As a woman who had finally figured out that a traditionally committed relationship wasn't going to be the one for me, I realized I had finally started to feel free. But then, a glitch: people in my life treated me like I had no idea what was best for me. Since I've been open about my belief in non-monogamy, I've had some of the worst, most invalidating conversations in my life.
"You'll change your mind when you find the one."
"You just haven't been in a happy relationship yet."
"Women can't have sex for fun like men can."
"You just think you want an open relationship because you've been told that men cheat."
"Men are the ones that want sex. Women just want love. Wait 'til you get older — you'll see."
These comments haven't just come from people close to me, like close friends or family. While those are hurtful enough, even complete strangers have had the gall to tell me that I wasn't smart enough to know what I actually wanted. Once, in Manhattan, a lady on a bus overhead me talking to a friend about how I didn't want a sexually exclusive romance and scoffed, leaning over to tell me, "All that changes when you get older."
These comments weren't just cruel and demeaning; they undercut the tenets of my personal feminist beliefs. For me, non-monogamy was about loosening the reigns on the expectation that I would have to be sexually exclusive, yes, but it wasn’t just about that: it was about thinking critically about what I truly wanted out of life and making a thoughtful, reasoned, well-informed decision for myself by myself. To me, that's what feminism is.
I didn’t feel like non-monogamy was feeding into a misogynistic line of thinking that played up a man’s need for freedom while ignoring my own; it felt like I was discarding what the world had told me thus far about what women should want out of a relationship and instead, writing my own rules. That is, to me, the very definition of feminism: women finally being at the place where they can decide for themselves what they want.
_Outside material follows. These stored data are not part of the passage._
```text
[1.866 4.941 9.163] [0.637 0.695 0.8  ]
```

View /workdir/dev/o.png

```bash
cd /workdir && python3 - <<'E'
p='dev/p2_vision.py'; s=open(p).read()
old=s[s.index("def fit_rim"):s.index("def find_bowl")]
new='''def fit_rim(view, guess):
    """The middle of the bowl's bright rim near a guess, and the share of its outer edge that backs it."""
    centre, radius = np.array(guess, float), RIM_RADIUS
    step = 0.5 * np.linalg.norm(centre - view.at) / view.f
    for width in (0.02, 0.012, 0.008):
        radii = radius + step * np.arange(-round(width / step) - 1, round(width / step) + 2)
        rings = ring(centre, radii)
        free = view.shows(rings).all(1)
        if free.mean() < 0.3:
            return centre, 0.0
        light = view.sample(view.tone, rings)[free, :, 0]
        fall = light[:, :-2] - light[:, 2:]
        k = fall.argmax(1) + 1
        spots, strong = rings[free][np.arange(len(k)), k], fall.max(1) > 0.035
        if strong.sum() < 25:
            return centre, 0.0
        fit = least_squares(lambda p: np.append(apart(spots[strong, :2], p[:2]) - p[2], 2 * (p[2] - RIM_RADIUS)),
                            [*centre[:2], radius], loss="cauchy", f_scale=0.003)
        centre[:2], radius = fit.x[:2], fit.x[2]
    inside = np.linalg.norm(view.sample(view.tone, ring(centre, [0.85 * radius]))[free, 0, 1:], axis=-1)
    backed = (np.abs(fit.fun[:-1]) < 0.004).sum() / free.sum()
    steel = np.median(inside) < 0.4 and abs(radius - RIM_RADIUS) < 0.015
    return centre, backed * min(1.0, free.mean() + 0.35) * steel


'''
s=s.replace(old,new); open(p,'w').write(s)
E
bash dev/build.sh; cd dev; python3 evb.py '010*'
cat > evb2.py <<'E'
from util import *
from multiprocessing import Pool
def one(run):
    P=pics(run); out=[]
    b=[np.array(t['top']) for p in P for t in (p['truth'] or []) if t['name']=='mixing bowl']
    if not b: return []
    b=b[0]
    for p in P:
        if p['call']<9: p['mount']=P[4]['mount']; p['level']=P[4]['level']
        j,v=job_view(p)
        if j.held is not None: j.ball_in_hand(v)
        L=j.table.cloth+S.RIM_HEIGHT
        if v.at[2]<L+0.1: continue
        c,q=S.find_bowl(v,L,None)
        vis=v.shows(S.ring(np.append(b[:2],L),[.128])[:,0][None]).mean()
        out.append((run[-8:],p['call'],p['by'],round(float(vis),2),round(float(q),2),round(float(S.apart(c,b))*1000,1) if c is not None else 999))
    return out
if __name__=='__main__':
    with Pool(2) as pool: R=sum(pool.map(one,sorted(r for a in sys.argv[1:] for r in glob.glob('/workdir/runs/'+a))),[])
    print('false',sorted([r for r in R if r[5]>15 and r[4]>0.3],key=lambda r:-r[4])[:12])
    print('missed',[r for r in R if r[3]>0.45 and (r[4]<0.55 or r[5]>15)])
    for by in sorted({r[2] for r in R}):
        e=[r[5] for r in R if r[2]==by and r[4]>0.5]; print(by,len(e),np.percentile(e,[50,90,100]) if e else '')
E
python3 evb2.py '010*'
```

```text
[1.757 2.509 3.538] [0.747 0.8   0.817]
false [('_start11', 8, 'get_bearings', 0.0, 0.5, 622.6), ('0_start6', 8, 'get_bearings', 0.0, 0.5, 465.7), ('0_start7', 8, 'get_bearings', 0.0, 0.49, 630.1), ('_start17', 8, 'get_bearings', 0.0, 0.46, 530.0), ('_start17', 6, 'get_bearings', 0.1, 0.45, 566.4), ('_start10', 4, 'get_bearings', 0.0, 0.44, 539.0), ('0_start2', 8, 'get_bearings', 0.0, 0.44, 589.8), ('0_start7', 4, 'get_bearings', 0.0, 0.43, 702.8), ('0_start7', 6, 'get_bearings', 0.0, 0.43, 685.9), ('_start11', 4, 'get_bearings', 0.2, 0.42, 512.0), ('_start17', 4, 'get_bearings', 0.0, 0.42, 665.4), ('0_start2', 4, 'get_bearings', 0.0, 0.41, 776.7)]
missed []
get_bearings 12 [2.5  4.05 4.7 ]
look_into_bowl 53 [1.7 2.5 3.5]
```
Once, in Manhattan, a lady on a bus overhead me talking to a friend about how I didn't want a sexually exclusive romance and scoffed, leaning over to tell me, "All that changes when you get older."
Realizing there is more to my relationships than just sex gave me a sense of partnership self-discovery. I enjoy the autonomy of being free and open to experiences. I enjoy the deep, true, unadulterated connection that I experience while being honest with my partner about everything I want — including other sexual relationships.
Yes — in my non-monogamous relationship, my partner is “permitted” to engage in several simultaneous sexual bonds. But so, then, so am I — and to me, any structure that allows a woman to choose exactly what she wants should be seen as progress for feminism.
That's why non-monogamy, for me, is a feminist choice. It's exactly what I've decided I want for myself. It has nothing to do with how I'm told I "should" feel in relationships: it has everything to do with what works for me.